At the same moment, I extended my index finger toward the man, my body was spinning through the night sky like a Ferris wheel.
"Blood Art Technique: Negative Touch," I yelled.
A surge of gravitational wave reverberated through my veins, culminating at the tip of my finger. My oceanic eyes were fixed on the inmate's head, and I unleashed the blast, expending 10% of my mana.
The wave traveled through the air unseen and unexpected by the inmate. The inmate never saw it coming. It slammed into his skull and blasted it away from his neck like he was hit with a shotgun.
"Smack!"
My body fell and collided with the snow dune. Fortunately, the snow grains served as a cushion to break my fall. They felt warm, the opposite of the coldness attached to white snow.
At a distance below, Evelyn stood near the oasis. From my vantage point, she looked impossibly calm.
She was having a Mexican standoff with the female inmate.
The female inmate gripped the hilt of her sword firmly, directing the blade toward Evelyn.
With only one and a half meters separating them, Evelyn held her Kusarigama; the sickle end was placed in her left hand, and the bottom end of the weapon rested in her right.
She swung the weighted iron ball in slow, deliberate circles with her left hand, the chain spun through the air like a serpent coiling for a strike.
The female inmate lunged, her blade carving a flawless arc through the air. The strike aimed to cleave Evelyn in two, a seamless motion fueled by lethal intent.
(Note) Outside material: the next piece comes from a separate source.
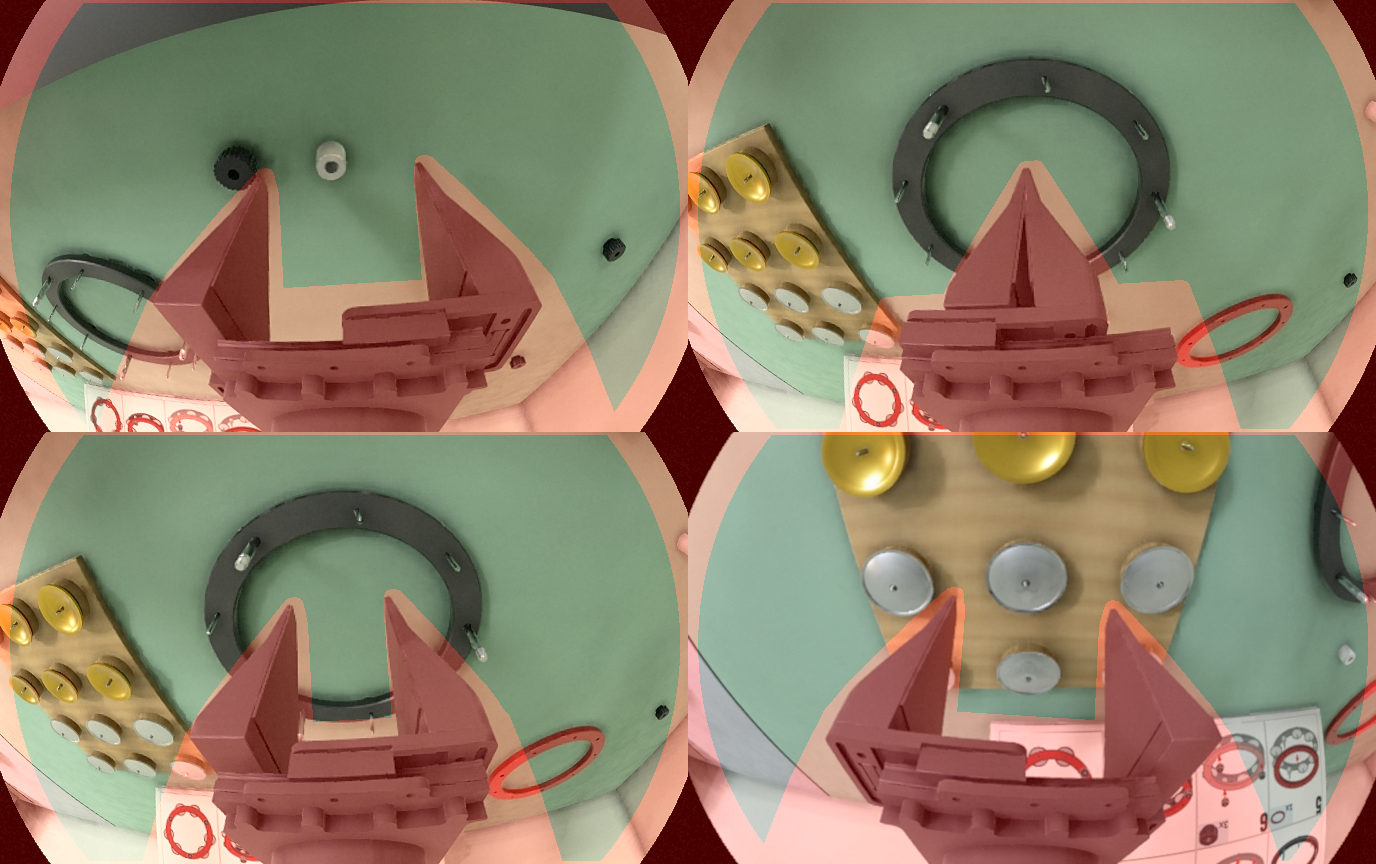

Evelyn sidestepped, and the blade missed her by inches. In one fluid motion, she swung the chain, its weighted end looped through the air before locking around the inmate's sword with precise control.
The iron ball whipped around the sword's hilt, coiling tightly. Evelyn yanked the chain, but rather than let her weapon be ripped away, the female inmate closed the distance, stepping in fast. With a swift motion, she slashed, her blade cutting toward Evelyn's neck.
Evelyn swiftly lifted the sickle end of the Kusarigama, employing its blade to deflect the incoming strike.
Evelyn's sickle consisted of an iron rod forming the handle and a curved blade attached to one end.
She intercepted the slash at the intersection where the iron rod met the blade, using the angled point of her weapon to absorb the force. She pushed the sword back, driving it against the female inmate's neck and pinning her in place.
Evelyn seized the sword's hilt and used the inmate's neck as a pivot to execute a seamless maneuver to position herself behind, disarming the inmate and securing her stance within the inmate's blind spot.
At that moment, Evelyn stood behind the female inmate, her grip firm on the stolen sword. With a swift, calculated motion, she executed a clean cut, severing the inmate's head. It spun across the ground like a football, leaving behind only silence.
She lifted her gaze to me—gone was her usual playfulness. Instead, her eyes were void of her usual playful expressions and now replaced with a cold glare.
"We move to the next sector immediately," she said, her voice steady. "We can't afford to remain in the 3rd sector."